Dissect the heart of The Leisure Review and you will find discussion, debate and considered opinion delicately inscribed. There is plenty of evidence of these in this issue, not least on the letters page where both the Youth Sport Trust and Sport England offer their responses to our recent article on the Sport Unlimited programme. We are grateful that both organisations have taken the time to contribute to The Leisure Review and pleased that we are able to offer a forum for debate that any properly functioning sector requires. For all our idiosyncrasies, it is perhaps worth noting that although The Leisure Review is published online the editorial team still thinks of it and presents it as a magazine. While we would be the first to admit that we seek to make the contents readable and that we are not above occasional flippancy, we do take our journalism seriously; an invective-strewn blog this is not. The Leisure Review is committed to the sport, leisure and culture sector, a sector that deserves to be taken seriously. It is also a sector that deserves to be celebrated, nurtured and protected but in this respect the sector has been ill-served on occasions by a few organisations and individuals who were well placed to make a contribution. Forgive us if we occasionally allude to this in passing and suggest that some might do better.
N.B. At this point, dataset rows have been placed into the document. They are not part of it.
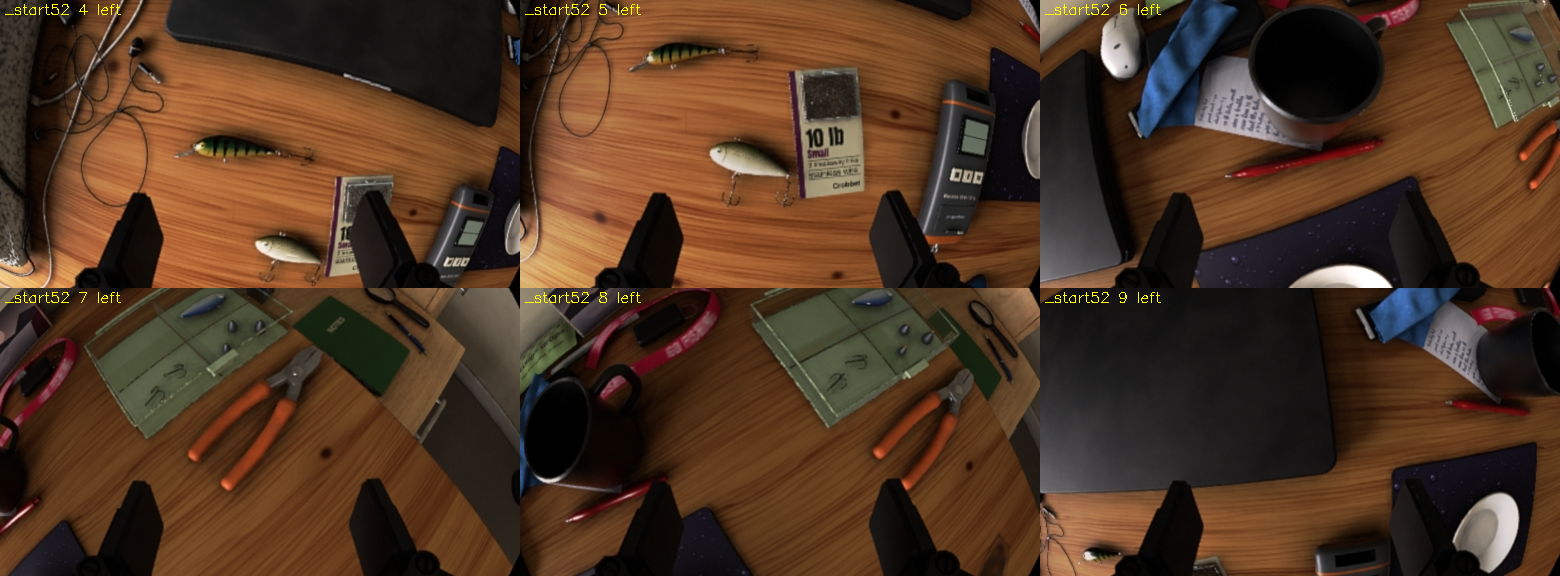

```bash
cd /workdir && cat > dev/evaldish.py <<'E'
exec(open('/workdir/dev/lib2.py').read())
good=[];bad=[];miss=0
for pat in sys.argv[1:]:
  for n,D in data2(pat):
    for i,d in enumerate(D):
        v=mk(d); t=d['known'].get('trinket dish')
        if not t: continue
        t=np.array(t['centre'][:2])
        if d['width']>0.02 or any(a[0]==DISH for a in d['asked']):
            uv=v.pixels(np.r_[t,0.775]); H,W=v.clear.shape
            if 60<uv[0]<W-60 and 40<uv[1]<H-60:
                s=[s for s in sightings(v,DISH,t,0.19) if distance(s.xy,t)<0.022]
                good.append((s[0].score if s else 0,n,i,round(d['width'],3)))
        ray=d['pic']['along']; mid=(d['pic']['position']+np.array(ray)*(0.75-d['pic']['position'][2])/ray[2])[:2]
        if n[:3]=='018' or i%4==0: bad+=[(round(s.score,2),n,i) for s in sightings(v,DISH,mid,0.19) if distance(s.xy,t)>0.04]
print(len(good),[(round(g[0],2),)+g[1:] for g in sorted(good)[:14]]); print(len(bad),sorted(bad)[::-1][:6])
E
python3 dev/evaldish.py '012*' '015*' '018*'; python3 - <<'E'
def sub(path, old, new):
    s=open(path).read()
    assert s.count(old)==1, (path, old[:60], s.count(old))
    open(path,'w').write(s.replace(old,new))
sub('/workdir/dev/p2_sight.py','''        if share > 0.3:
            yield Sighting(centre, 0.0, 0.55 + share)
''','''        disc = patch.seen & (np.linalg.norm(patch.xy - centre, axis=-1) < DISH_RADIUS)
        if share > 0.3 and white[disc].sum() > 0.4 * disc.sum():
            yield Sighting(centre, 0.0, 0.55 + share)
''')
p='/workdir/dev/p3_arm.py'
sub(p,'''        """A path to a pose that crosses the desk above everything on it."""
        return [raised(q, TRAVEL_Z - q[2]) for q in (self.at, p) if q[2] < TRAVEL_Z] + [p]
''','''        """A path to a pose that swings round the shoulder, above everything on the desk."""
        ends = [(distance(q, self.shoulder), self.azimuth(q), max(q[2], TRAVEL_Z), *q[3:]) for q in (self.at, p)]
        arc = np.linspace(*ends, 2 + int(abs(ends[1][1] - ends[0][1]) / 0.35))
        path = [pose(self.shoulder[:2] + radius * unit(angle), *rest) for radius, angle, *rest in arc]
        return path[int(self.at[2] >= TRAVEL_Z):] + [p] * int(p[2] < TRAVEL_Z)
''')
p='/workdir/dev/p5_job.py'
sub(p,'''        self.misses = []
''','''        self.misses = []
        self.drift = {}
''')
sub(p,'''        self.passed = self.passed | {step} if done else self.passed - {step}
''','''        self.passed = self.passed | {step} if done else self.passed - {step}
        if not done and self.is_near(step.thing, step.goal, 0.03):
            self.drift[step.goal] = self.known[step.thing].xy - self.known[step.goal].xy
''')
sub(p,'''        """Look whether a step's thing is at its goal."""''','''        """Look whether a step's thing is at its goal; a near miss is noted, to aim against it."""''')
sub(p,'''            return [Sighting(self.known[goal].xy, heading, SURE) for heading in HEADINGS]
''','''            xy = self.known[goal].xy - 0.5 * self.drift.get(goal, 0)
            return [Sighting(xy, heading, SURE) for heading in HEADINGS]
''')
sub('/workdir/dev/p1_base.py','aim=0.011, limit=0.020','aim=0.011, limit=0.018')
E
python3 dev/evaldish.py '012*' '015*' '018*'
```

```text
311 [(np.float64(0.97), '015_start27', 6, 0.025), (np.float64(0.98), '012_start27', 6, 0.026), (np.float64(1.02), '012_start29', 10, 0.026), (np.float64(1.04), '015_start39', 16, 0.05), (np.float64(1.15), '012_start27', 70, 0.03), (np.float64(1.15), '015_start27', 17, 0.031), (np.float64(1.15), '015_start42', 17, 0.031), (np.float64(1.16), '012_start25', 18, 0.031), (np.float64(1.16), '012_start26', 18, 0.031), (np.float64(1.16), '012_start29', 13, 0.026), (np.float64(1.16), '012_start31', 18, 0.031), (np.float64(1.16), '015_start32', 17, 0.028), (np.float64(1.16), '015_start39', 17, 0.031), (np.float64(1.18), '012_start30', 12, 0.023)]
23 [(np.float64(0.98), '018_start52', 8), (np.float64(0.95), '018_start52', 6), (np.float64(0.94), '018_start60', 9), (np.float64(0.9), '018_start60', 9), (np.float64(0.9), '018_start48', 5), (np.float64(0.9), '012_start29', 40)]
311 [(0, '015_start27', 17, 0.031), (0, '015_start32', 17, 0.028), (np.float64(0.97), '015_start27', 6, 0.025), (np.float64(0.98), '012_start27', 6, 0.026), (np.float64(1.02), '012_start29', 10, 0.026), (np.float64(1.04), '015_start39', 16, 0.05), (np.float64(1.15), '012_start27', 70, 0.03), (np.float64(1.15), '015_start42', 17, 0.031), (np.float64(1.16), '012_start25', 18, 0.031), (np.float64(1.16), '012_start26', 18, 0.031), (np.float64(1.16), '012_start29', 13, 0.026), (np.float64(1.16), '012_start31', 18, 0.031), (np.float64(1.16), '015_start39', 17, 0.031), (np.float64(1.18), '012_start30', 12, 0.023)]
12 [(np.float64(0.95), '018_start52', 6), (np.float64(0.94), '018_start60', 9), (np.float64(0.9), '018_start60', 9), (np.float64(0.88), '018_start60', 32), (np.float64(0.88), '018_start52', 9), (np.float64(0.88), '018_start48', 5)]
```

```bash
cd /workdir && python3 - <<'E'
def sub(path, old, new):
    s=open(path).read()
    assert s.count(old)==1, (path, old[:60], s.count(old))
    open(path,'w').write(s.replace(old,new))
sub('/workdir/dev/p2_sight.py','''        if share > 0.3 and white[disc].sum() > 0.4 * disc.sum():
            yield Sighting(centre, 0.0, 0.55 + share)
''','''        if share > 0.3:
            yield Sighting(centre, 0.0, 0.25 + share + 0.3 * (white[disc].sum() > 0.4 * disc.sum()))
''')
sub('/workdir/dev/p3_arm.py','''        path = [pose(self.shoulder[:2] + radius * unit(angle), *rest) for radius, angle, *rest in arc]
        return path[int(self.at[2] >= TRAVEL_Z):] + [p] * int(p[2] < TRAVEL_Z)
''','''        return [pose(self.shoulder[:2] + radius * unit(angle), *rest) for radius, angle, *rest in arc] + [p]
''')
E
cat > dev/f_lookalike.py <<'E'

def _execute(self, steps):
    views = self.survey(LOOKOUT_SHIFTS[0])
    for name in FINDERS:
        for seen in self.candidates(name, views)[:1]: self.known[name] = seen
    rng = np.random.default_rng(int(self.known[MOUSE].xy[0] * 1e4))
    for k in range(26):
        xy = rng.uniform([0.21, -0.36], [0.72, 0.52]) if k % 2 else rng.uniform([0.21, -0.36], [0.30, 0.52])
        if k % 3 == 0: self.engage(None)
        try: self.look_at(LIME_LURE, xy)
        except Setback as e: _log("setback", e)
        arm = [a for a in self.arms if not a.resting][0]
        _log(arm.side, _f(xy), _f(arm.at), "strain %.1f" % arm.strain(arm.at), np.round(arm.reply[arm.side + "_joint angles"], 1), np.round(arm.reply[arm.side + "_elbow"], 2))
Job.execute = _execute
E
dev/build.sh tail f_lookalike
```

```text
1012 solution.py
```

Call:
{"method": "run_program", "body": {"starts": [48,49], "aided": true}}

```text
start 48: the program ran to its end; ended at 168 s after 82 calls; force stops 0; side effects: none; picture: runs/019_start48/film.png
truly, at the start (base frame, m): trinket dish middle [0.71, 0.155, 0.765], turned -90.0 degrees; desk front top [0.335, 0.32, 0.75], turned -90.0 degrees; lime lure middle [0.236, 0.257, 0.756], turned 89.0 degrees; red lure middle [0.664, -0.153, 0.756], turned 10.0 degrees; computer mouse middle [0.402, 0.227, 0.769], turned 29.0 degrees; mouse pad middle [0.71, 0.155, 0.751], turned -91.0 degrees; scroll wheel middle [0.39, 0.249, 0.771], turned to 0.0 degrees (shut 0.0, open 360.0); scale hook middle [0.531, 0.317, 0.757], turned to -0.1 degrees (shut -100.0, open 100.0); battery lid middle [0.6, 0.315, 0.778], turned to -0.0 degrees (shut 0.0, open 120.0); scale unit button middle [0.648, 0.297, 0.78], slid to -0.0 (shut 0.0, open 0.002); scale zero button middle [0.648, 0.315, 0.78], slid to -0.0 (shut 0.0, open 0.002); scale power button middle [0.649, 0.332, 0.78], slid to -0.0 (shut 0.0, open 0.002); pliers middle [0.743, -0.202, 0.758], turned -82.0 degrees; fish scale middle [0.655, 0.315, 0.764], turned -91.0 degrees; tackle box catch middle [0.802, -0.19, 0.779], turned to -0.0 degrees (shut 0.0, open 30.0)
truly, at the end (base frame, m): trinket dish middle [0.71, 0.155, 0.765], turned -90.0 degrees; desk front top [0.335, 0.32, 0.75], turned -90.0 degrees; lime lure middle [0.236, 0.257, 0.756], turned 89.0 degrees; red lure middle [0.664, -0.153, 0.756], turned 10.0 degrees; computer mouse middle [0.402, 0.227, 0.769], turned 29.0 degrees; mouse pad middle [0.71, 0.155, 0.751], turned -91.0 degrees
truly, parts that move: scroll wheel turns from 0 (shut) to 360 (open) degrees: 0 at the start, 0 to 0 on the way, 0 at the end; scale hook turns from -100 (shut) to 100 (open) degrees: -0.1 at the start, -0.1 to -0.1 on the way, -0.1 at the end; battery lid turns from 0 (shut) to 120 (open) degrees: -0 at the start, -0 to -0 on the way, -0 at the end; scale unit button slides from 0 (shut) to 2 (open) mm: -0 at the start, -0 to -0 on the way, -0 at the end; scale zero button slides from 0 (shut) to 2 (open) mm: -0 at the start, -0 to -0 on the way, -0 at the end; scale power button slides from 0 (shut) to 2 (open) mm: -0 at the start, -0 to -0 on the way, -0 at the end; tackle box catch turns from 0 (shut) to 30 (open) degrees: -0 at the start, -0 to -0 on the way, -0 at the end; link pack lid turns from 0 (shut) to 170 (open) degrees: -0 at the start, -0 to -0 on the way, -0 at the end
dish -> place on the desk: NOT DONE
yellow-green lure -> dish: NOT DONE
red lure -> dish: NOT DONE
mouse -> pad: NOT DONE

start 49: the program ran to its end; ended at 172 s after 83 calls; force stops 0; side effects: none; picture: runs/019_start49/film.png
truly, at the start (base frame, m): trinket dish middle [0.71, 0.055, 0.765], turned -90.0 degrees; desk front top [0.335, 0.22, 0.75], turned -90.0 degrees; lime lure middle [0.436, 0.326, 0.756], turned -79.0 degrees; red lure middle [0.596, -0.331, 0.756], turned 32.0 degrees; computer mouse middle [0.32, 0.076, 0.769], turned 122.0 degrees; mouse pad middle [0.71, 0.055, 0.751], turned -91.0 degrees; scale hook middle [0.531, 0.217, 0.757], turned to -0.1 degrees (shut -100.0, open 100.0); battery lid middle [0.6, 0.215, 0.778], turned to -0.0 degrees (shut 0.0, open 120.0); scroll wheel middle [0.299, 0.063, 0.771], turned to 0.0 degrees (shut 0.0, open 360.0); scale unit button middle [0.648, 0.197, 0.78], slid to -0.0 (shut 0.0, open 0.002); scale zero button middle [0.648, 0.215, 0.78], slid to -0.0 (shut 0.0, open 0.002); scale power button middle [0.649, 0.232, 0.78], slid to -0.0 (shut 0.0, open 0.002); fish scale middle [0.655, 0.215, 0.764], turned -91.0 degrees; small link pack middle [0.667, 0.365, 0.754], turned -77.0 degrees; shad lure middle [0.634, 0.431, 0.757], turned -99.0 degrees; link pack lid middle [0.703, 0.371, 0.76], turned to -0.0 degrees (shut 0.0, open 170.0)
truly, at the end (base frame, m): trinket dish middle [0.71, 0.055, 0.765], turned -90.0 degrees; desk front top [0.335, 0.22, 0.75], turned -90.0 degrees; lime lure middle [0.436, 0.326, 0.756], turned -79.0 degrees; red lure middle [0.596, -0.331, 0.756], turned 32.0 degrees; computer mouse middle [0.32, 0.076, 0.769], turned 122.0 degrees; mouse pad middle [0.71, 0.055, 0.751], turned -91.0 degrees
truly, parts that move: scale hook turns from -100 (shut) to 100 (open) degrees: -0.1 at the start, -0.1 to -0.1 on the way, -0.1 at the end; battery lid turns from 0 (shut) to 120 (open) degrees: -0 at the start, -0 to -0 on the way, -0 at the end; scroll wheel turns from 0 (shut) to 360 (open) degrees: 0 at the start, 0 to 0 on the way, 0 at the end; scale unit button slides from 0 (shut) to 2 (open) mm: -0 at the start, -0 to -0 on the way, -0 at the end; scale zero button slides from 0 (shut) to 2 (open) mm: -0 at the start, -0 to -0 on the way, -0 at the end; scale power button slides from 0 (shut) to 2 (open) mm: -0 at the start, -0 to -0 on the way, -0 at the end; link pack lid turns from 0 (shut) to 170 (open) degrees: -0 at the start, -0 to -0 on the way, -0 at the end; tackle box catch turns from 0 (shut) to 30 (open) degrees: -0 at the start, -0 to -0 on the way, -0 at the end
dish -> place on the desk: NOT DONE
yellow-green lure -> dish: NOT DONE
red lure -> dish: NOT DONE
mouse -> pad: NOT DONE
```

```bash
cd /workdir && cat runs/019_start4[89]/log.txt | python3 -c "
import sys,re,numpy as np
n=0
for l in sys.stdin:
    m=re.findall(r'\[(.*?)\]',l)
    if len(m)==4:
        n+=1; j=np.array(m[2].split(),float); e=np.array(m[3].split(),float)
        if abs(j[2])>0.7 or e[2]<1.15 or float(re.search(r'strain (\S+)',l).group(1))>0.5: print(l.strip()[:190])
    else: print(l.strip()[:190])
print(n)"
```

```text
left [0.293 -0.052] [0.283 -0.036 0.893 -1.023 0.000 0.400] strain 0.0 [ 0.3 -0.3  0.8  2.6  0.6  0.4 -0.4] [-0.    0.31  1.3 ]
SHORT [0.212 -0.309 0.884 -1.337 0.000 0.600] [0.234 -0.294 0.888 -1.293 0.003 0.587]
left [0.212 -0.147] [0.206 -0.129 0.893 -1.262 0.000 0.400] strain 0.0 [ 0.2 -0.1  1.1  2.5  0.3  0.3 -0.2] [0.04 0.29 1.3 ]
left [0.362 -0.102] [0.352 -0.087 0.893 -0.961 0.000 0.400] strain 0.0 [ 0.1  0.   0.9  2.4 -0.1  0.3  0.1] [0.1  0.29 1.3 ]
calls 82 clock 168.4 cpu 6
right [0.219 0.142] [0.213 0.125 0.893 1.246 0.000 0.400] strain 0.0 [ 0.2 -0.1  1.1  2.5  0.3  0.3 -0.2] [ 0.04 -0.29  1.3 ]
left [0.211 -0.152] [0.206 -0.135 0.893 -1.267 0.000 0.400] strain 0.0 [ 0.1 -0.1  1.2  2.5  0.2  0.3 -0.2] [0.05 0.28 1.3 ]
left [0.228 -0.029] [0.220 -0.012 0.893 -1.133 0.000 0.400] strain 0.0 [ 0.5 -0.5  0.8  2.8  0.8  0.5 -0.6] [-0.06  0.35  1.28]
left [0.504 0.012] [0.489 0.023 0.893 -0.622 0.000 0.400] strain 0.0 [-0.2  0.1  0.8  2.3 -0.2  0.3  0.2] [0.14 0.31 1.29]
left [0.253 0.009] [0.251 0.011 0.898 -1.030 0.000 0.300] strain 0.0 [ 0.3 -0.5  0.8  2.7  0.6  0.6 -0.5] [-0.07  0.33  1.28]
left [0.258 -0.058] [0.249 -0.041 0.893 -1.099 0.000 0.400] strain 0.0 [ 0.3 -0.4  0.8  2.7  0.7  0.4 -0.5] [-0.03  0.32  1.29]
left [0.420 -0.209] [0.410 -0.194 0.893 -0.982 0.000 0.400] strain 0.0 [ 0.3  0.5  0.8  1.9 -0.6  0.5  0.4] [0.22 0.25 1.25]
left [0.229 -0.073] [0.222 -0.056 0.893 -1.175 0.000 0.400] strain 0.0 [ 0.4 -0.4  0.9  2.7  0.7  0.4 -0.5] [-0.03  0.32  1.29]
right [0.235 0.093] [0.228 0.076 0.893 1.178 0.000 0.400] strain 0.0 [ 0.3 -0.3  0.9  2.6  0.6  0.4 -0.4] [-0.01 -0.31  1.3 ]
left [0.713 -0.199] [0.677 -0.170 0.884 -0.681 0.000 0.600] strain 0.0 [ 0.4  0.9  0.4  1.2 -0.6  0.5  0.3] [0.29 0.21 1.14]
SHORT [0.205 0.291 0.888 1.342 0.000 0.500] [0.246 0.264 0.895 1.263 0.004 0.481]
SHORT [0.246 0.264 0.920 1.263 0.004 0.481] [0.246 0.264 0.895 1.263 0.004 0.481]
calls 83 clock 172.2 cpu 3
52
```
If you coming to The Leisure Review for the first time this issue could be said to offer a fair representation of what and – to go all West Baltimore for a moment – how we do. The letters page must take centre stage on this occasion as we continue the discussion about how best to deliver effective sports development. There is an extended interview with Anne Tiivas, head of the Child Protection in Sport Unit, on the new arrangements on safeguarding and child protection, a subject that we felt merited an in-depth treatment. Other subjects are approached with a somewhat lighter touch, including waterways access, the charity sector’s relationship with sport and an academic conference on developing youth talent. There is some open space (of which we currently do too little), a little bit of libraries (showcasing The Leisure Review’s most accomplished writing talent) and some literary pretension (of which we probably do too much but we like it and we’re not going to stop now). In this particular issue there is not much on the arts but a cover featuring Antony Gormley at least hints at where the editor’s sympathies lie. Row Z has also done its best to welcome the arts sector but we may have to face up to the fact that Sideliner is too wild to tame now.

We have noticed that our readership continues to grow, which suggests that there is some interest in what The Leisure Review provides. We are grateful for the support of all our subscribers and the numerous colleagues who have been generous with their time, their encouragement and, on occasions, their pointed advice. TLR 24 is noticeably different to the early editions but the ethos, built upon a commitment to the sport, leisure, culture sector and high-quality writing, remains the same. Of course, a lucrative business model remains elusive but we are not alone in that. Better minds than ours are among those scratching their highly paid heads on the matter but as soon as The Leisure Review cracks it we will sell the concept to Rupert Murdoch and retire to Loughborough on the proceeds.

Jonathan Ives



letter from the editor
The Leisure Review editorial

last edition


other news

contact the editor


“The sport, leisure and culture sectort deserves to be celebrated, nurtured and protected... Forgive us if we occasionally suggest that some might do better.”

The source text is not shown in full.